Desdemona, which comes to the Barbican this month as part of the World Shakespeare Festival, focuses on a dialogue between Othello’s wife, the eponymous Desdemona, and her African nurse Barbary, mentioned in passing in the original play.
Morrison, who is renowned for her portrayals of the oppressed and disenfranchised in African-American history, had long wanted to “write a response” to Shakespeare’s canonical tragedy, which is rife with themes of racism and colonialism, and teamed up with Sellars to give the neglected maid a voice from beyond the grave.
The duo approached Traoré to add a musical dimension to the role of Barbary, who is introduced in Shakespeare’s play through the song she taught Desdemona. Traoré inhabits the role of the African maid, and sings her responses to Desdemona in her native Bambara language, a device which has become all the more poignant as the political landscape in the singer’s home country worsens.
Traoré has collaborated with Sellars before and when the American auteur came calling once again, she jumped at the opportunity. “Having Toni Morrison and Peter Sellars as teachers is just something great,” she says. “I didn’t want to disappoint them and I wasn’t sure I’d be able to do such a thing, but I learned so much in these few months.”
“I started working on the music before Toni had even written the script. She articulated her ideas to me so clearly, that when the script actually arrived, there was little difference between what she was saying and what I wrote.
“We worked independently, but there were exchanges between us, and we both changed some things in our work according to the work of the other. Then Peter put together the music and the script. We added things to fit with what he was doing on stage.”
Using Morrison’s conceptions as a starting point was more important to Traoré than adhering to the Shakespearean text. “For me it was just something to create,” she explains. “I wanted to chime with Toni’s script, not with the original Othello.”
Traoré had never read the play before, and had limited exposure to Shakespeare as a youngster. “I grew up in a former French colony. We don’t do English early at school, and Shakespeare isn’t such an important part of our studies.”
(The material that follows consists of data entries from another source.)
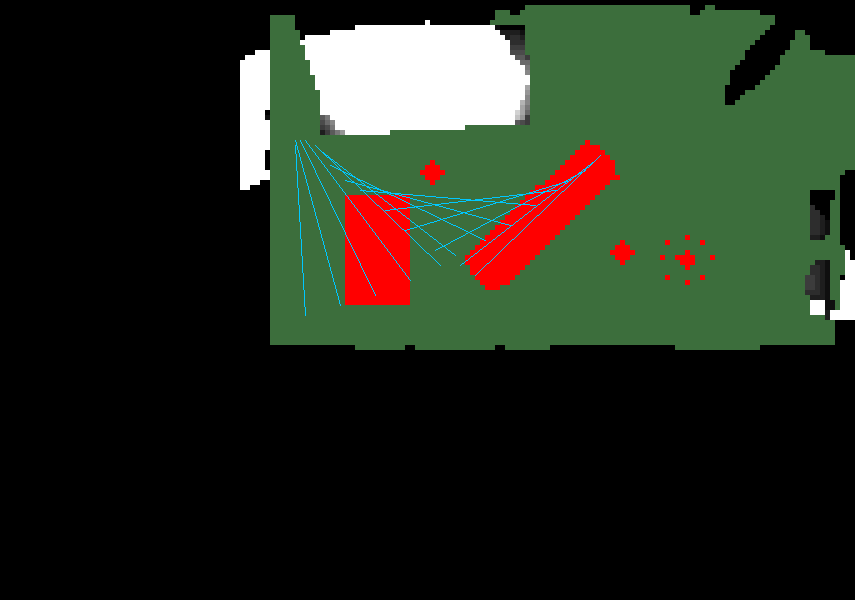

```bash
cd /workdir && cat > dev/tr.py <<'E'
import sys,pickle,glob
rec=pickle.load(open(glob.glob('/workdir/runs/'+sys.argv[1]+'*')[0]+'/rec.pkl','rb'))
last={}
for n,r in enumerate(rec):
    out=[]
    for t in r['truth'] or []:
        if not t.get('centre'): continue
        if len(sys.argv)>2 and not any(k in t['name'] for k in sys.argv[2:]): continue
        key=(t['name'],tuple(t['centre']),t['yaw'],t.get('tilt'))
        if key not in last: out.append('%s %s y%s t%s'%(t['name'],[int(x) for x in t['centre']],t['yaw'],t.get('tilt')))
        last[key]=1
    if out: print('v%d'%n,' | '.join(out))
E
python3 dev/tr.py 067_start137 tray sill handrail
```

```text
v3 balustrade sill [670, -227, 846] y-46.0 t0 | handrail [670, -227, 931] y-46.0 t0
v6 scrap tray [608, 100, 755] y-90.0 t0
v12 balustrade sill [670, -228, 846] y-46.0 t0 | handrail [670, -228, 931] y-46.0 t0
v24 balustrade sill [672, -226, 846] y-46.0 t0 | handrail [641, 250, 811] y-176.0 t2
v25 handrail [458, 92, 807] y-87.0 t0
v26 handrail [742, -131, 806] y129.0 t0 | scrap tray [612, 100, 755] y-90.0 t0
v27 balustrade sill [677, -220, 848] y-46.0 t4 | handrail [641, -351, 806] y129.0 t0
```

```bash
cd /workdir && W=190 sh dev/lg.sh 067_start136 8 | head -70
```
Coming to Shakespeare as an outsider helped her connect with the marginalised characters in Othello. “I had a discussion with Toni before reading the original play,” Traoré explains. “She said she wanted to write something about the characters which exist in Othello, but who have no back-story.
“Take Othello himself. He is a black warrior, but there is nothing about his past – we just see Othello as people in Europe would see Africa at this period. And they knew nothing about Africa. Toni gave these characters backgrounds. Her thinking influenced mine.”
Traoré is used to telling stories through her music. In the run-up to Desdemona, she performed three highly acclaimed concerts at venues in east London in which her connection to the traditional African griots, who combine melody and narrative to maintain a vibrant oral history, was eloquently showcased. Her hope, as she has articulated in the past, “is not to show the audience that I know how to sing, but to share something.”
With Desdemona however, Traoré was faced with the challenge of dividing the storytelling between herself, Morrison’s script and the actors on stage. “It was one of the reasons I was anxious before we started this project,” she says. “Sharing the creative space with someone else is different from what I do everyday, but Peter was there to help me through it.”
Desdemona is at the Barbican Hall on Thursday 19 and Friday 20 July.